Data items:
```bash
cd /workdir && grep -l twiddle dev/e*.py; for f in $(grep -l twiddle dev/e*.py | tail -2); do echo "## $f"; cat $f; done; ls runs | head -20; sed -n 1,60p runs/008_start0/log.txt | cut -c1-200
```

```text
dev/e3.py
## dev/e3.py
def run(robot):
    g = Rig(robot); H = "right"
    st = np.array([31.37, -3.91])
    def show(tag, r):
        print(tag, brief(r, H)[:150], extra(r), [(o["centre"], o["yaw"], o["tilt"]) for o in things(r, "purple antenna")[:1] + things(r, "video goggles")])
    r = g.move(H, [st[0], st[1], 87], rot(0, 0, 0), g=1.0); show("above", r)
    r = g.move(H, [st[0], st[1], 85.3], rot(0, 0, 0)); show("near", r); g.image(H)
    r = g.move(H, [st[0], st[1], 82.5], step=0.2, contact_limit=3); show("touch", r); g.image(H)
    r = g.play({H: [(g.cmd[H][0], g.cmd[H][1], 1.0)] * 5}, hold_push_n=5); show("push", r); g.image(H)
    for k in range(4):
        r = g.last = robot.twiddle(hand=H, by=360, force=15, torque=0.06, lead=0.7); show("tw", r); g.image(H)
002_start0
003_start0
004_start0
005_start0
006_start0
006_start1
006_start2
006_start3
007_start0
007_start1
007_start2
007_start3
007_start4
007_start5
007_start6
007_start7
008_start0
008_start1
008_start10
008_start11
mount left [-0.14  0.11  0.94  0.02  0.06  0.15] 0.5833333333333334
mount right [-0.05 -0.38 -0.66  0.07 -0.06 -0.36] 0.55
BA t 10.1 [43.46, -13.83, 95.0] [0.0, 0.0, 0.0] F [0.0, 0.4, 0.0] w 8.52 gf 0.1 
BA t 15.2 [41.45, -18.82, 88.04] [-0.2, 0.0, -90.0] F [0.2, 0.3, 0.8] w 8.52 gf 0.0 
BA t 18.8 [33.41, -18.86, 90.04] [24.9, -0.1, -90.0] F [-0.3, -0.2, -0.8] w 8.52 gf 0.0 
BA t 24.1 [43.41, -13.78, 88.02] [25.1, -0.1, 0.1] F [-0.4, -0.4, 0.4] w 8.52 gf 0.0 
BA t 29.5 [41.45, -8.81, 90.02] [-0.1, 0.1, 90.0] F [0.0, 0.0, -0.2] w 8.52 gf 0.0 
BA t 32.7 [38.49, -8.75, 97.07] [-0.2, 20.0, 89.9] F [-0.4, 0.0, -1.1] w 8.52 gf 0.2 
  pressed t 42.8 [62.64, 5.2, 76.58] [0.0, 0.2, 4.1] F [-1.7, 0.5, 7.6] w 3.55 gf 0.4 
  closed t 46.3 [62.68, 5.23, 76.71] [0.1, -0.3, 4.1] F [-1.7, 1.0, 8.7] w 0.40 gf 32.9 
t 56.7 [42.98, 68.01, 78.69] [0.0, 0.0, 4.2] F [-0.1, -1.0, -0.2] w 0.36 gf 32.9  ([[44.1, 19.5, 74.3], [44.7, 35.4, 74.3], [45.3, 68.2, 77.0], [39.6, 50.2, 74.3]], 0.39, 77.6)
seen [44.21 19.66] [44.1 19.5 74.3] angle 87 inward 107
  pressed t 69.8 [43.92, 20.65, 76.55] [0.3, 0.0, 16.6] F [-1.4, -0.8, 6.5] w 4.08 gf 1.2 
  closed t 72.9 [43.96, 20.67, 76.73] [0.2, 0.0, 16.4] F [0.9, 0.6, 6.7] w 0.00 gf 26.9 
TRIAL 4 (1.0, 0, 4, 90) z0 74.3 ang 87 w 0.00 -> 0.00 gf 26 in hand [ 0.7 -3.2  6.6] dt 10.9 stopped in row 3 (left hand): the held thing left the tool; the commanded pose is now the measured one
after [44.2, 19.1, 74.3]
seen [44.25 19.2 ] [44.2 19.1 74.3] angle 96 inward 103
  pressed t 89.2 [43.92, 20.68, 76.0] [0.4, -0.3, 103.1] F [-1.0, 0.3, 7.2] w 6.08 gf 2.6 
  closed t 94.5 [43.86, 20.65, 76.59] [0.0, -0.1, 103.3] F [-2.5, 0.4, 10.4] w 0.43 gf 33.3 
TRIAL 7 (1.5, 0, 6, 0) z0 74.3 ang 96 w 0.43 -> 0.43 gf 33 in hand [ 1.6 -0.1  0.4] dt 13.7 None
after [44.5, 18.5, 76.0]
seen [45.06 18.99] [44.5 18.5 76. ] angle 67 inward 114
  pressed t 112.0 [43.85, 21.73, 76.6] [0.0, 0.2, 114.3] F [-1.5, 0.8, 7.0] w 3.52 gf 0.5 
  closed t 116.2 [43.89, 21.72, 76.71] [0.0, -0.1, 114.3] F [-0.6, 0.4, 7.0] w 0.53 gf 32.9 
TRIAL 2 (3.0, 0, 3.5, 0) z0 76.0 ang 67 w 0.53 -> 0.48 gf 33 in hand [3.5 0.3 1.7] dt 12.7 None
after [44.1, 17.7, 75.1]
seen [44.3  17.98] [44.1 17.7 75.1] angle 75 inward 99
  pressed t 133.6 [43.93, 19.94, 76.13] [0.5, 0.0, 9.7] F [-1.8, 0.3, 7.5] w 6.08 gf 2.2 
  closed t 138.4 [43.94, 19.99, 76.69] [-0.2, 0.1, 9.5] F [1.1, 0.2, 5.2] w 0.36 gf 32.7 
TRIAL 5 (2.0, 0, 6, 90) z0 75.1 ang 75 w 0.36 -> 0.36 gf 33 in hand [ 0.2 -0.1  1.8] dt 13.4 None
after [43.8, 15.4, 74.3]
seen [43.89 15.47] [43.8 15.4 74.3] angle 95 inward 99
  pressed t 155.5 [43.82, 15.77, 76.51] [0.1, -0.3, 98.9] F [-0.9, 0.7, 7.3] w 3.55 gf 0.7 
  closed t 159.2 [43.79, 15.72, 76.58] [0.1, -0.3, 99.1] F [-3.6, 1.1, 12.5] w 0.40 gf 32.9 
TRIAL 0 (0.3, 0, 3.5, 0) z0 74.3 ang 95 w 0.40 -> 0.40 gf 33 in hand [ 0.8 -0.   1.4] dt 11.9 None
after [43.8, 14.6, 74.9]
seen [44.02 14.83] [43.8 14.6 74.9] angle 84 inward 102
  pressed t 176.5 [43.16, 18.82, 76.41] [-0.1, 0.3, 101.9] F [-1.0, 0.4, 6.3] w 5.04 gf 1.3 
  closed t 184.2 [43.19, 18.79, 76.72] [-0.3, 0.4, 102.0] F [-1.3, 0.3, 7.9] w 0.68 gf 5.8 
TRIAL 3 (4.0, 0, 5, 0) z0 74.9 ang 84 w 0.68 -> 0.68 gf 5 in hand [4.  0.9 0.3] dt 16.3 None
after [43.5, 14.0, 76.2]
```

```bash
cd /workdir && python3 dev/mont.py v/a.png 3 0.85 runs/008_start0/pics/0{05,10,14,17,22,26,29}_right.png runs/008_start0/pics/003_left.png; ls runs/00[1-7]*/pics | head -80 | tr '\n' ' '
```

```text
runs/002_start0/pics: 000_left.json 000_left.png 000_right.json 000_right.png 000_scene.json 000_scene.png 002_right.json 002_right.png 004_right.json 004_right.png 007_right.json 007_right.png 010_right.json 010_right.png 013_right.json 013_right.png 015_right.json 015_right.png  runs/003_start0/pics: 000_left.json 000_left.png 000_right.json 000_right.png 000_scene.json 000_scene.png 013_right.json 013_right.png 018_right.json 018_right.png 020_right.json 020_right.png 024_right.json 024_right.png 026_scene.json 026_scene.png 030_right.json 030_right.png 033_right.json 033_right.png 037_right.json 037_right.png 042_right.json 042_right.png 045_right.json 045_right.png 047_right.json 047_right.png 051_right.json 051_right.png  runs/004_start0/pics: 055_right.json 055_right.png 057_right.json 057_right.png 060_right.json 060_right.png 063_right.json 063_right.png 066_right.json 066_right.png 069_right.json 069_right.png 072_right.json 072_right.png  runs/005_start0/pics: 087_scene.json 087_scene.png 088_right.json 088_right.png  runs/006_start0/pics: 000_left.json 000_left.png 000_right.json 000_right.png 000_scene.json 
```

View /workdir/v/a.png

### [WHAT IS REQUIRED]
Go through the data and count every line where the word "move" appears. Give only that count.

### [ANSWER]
3